= Moves management =

Moves management is a term used primarily with the non-profit sector in relationship to donor development. It refers to the process by which a prospective donor is moved from cultivation to solicitation. “Moves” are the actions an organization takes to bring in donors, establish relationships, and renew contributions. David Dunlop, the Cornell University senior development officer who developed the concept of moves management, described the idea as “changing people’s attitudes so they want to give.”

==Implementation==
An organization implementing moves management should have a system of policies, procedures, and practices that direct the actions of the organization towards bringing in donors, forging relationships, and generating major gifts. These systems should be focused on donors, rather than donations.

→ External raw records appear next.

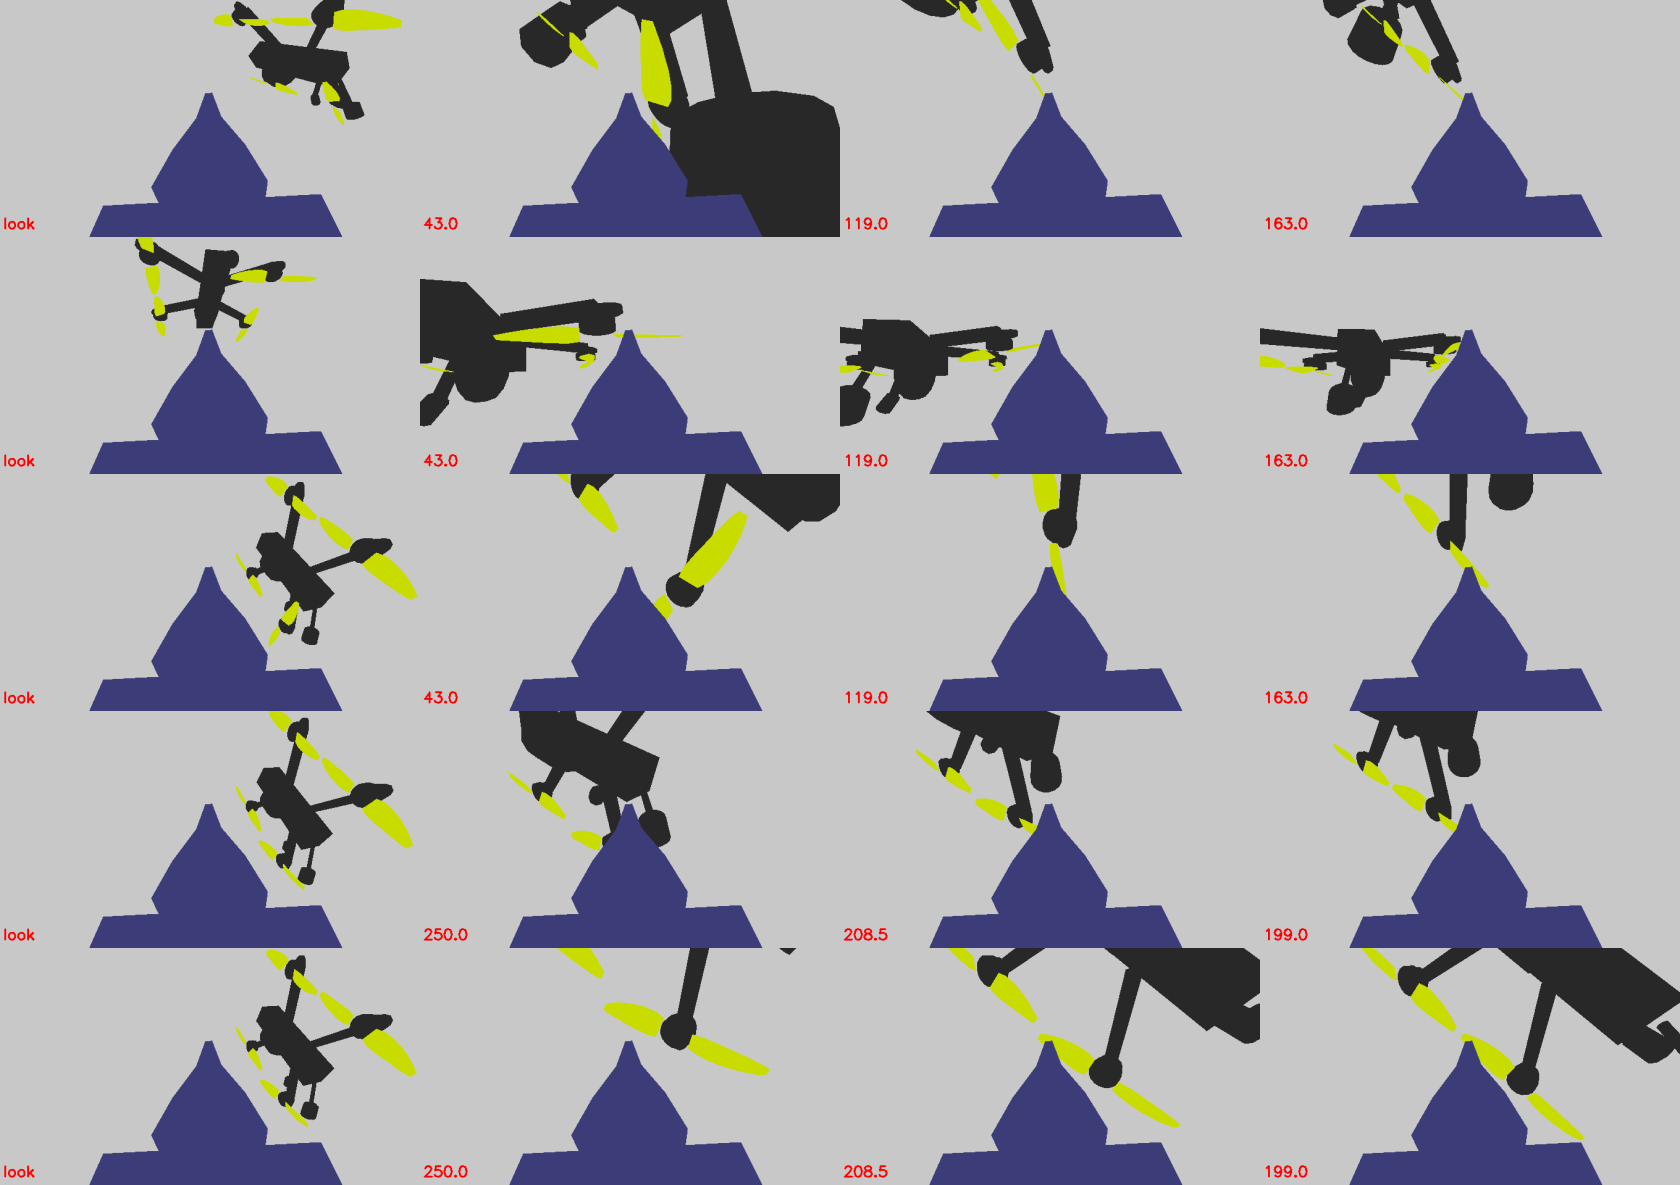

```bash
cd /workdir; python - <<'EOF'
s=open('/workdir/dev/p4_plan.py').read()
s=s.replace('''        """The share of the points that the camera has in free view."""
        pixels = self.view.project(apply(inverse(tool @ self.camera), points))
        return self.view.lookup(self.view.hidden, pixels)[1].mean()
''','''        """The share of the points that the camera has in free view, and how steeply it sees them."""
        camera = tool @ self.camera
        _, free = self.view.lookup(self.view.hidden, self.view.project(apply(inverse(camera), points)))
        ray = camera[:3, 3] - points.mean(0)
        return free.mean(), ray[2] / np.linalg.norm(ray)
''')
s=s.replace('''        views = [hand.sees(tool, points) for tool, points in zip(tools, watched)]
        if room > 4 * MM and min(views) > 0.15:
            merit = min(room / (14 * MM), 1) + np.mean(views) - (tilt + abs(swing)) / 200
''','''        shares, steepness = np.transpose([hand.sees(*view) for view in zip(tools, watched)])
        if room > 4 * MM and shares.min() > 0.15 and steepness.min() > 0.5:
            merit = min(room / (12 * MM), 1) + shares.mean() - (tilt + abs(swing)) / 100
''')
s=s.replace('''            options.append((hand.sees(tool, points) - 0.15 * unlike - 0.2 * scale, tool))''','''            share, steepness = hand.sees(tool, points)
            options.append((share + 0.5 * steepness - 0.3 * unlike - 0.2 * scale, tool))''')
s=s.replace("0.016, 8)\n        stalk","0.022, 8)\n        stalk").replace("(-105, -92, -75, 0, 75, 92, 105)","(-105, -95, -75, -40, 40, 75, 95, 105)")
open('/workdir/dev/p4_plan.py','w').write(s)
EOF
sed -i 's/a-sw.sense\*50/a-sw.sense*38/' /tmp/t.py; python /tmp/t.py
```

They should also emphasize documenting the relationship between the donor and the organization.

==Information Tracked==
Moves management requires a baseline of personally identifiable information for each donor. Because moves management attempts to leverage personal relationships with donors, an organization should be tracking the following:

- Donor's biographical information
- Donor's actions
- Donor's interests
- Donor's relationships
- Donor's giving history

Using this data and any other additional information in your information tracking system is the foundation for enhancing donor communication and improving solicitation strategies under the moves management philosophy.

==Social Data==
Moves management’s heavy focus on donor relationships has led to social data transforming the way organizations are able to interact with donors. Organizations have primarily begun incorporating social data into their moves management strategies in two ways: prospecting and engagement.

===Prospecting Uses===
The donor prospecting phase has been enhanced through the ability of constituent relationship management (CRM) technology to import social data. This data also helps inform solicitation strategies, pipeline management, and overall outreach execution for the entire organization.

===Engagement Uses===
Donor engagement has benefitted from the use of social data by providing development officers with additional methods of communication. The variety of ways that social media is disseminated has created. CRM software is commonly used to parse the large quantities of social data to turn it into something that is actionable for development officers who are reaching out and nurturing donor relationships.